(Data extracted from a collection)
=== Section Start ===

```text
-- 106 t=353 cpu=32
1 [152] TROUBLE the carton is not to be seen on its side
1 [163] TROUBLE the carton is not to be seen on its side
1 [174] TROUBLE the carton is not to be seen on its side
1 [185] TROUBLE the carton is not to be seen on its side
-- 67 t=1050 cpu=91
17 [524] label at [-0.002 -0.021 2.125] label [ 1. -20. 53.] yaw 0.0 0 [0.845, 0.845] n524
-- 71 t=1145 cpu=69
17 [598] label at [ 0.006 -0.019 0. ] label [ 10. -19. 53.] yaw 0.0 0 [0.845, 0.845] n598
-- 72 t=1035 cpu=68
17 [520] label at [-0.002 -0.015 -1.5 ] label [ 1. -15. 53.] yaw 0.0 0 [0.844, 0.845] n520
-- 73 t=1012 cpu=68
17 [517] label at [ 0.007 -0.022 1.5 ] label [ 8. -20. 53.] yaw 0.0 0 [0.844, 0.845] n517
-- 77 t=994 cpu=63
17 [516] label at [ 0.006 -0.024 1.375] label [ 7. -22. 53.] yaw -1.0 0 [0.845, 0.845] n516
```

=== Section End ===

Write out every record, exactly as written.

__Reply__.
```text
-- 106 t=353 cpu=32
1 [152] TROUBLE the carton is not to be seen on its side
1 [163] TROUBLE the carton is not to be seen on its side
1 [174] TROUBLE the carton is not to be seen on its side
1 [185] TROUBLE the carton is not to be seen on its side
-- 67 t=1050 cpu=91
17 [524] label at [-0.002 -0.021 2.125] label [ 1. -20. 53.] yaw 0.0 0 [0.845, 0.845] n524
-- 71 t=1145 cpu=69
17 [598] label at [ 0.006 -0.019 0. ] label [ 10. -19. 53.] yaw 0.0 0 [0.845, 0.845] n598
-- 72 t=1035 cpu=68
17 [520] label at [-0.002 -0.015 -1.5 ] label [ 1. -15. 53.] yaw 0.0 0 [0.844, 0.845] n520
-- 73 t=1012 cpu=68
17 [517] label at [ 0.007 -0.022 1.5 ] label [ 8. -20. 53.] yaw 0.0 0 [0.844, 0.845] n517
-- 77 t=994 cpu=63
17 [516] label at [ 0.006 -0.024 1.375] label [ 7. -22. 53.] yaw -1.0 0 [0.845, 0.845] n516
```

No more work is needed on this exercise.